August 24, 2010, 8:06 AM — Hewlett-Packard's $1.6 billion offer today to purchase grid-storage vendor 3Par came as a surprise to many tech industry watchers, but it's a smart move, both offensively and defensively.
HP does not have its own enterprise-class storage array; instead -- like Oracle/Sun -- it resells Hitachi Data Systems' Universal Storage Platform (USP). And it sees Dell -- which offered $1.15 billion for 3Par a week ago -- as a threat in the enterprise data center marketplace. 3Par's cloud-based storage architecture would give it a significant leg up into that space.
HP's chief strategy and technology officer, Shane Robison, argued that HP would be a better fit for Fremont, Calif.-based 3Par than Dell, since both HP and 3Par are Silicon Valley companies.
HP had been eying 3Par for some time and had made an earlier offer for the grid-storage vendor, HP executives said, though they did not provide further details.
3Par declined comment on HP's bid.

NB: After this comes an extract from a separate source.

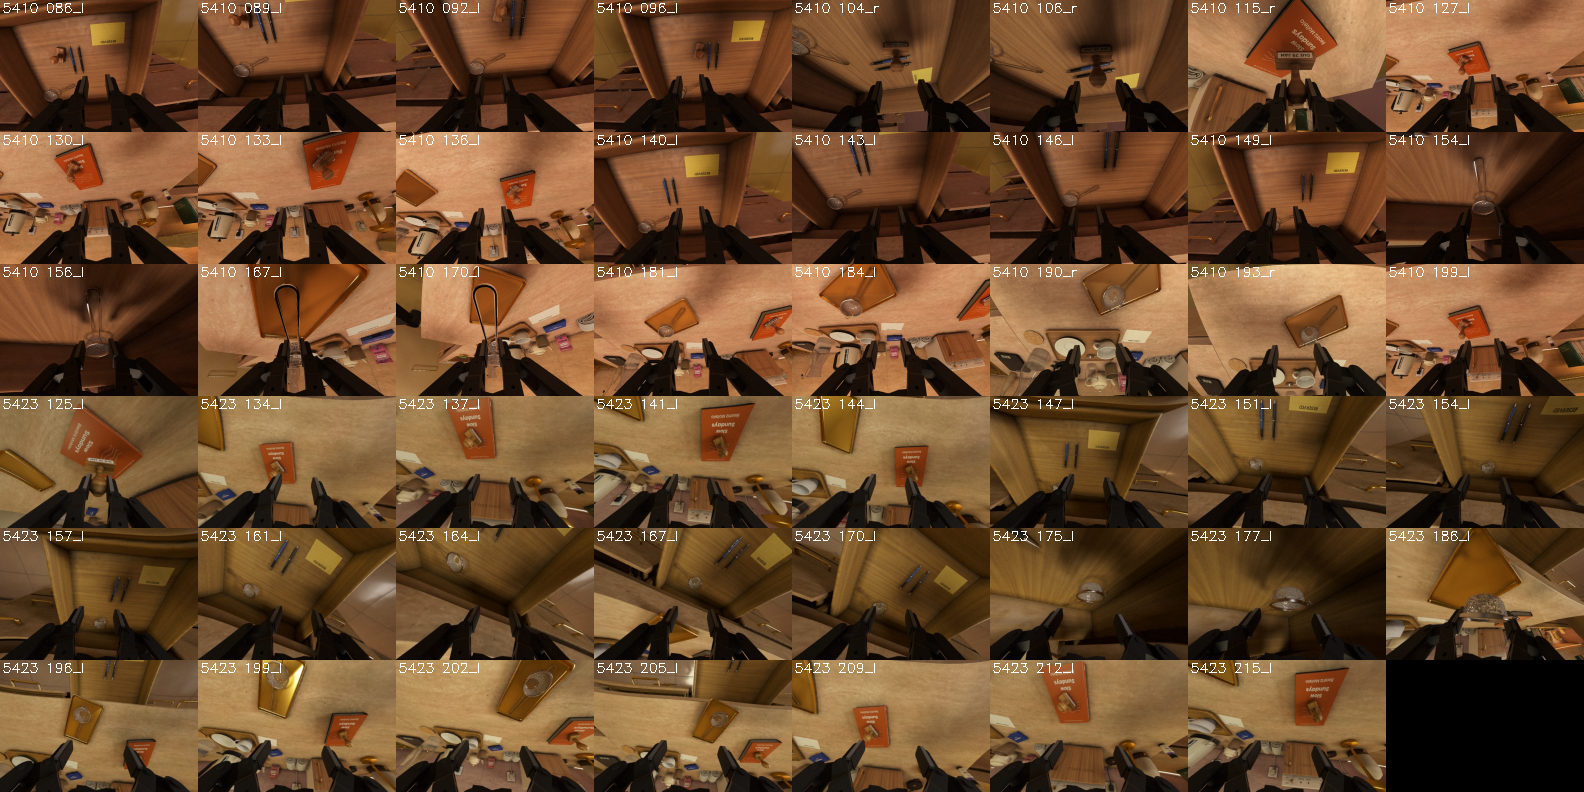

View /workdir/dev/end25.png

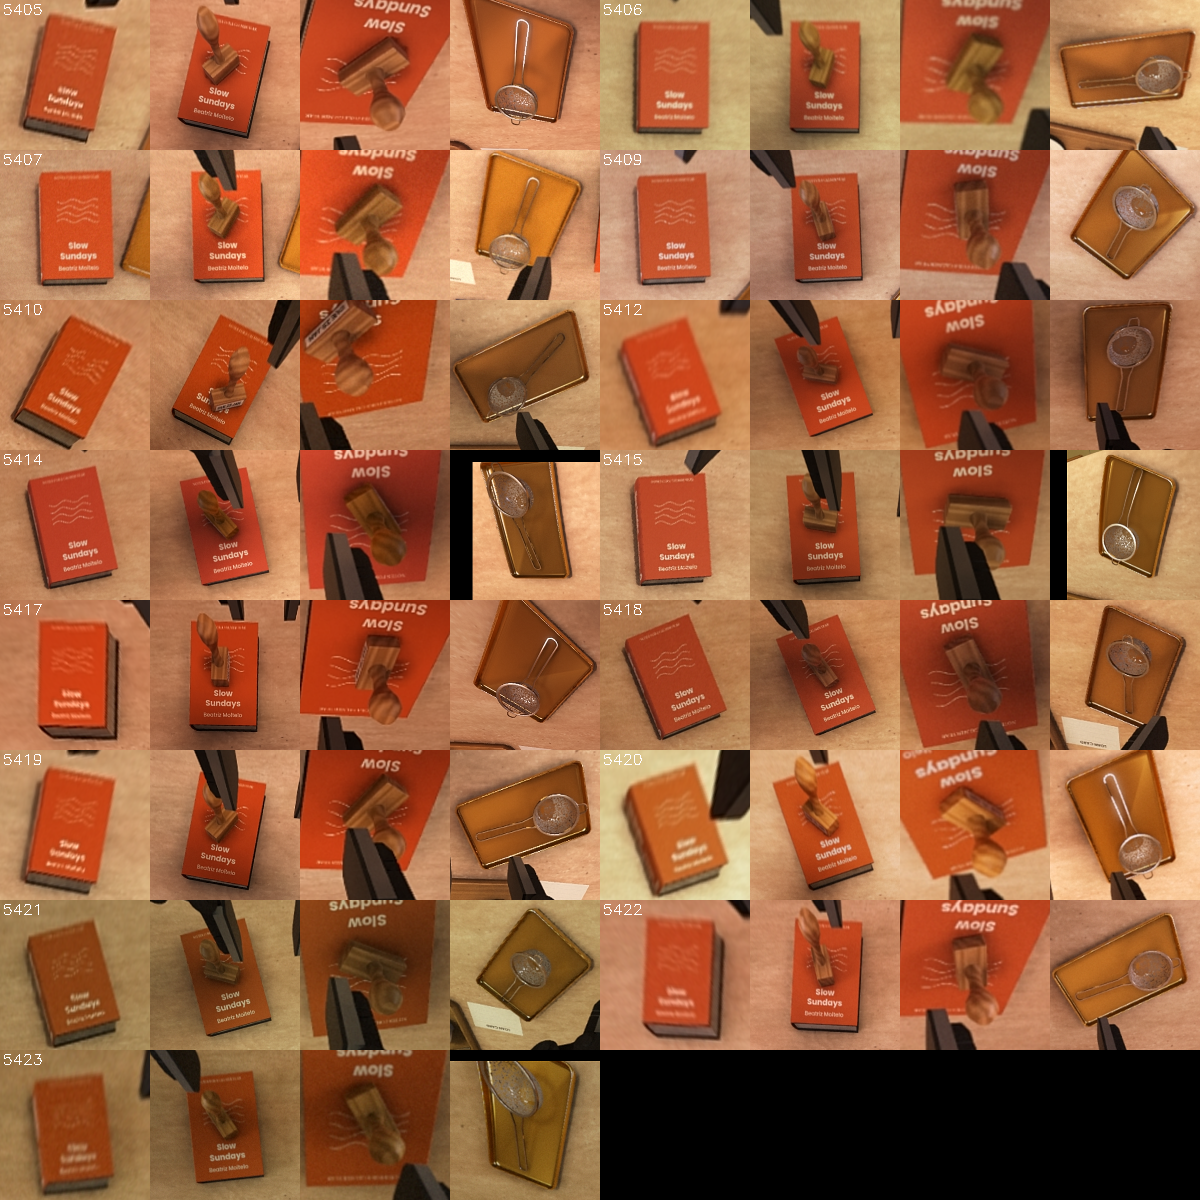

So did a Dell spokesman.
"Clearly, when you go in with a bid that's a 33.3% premium [over a rival's bid] it's a competitive bid and not based on what the company is worth," said Mark Peters, an analyst at Enterprise Strategy Group in Milford, Mass. "So it's going to end up with who blinks first. Which company wants to lose this bidding war less?"
3Par's technologies will help HP expand its offerings for building public and private cloud services, according to Dave Donatelli, HP's executive vice president and general manager of enterprise servers, storage and networking.
In addition, HP has "a unique ability" to bring 3Par's products to market. "Our reach is something other [companies] simply can't match," he said during a morning conference call.
A gut punch to EMC
Donatelli once ran EMC's Storage Division. He left EMC and moved to HP in April 2009.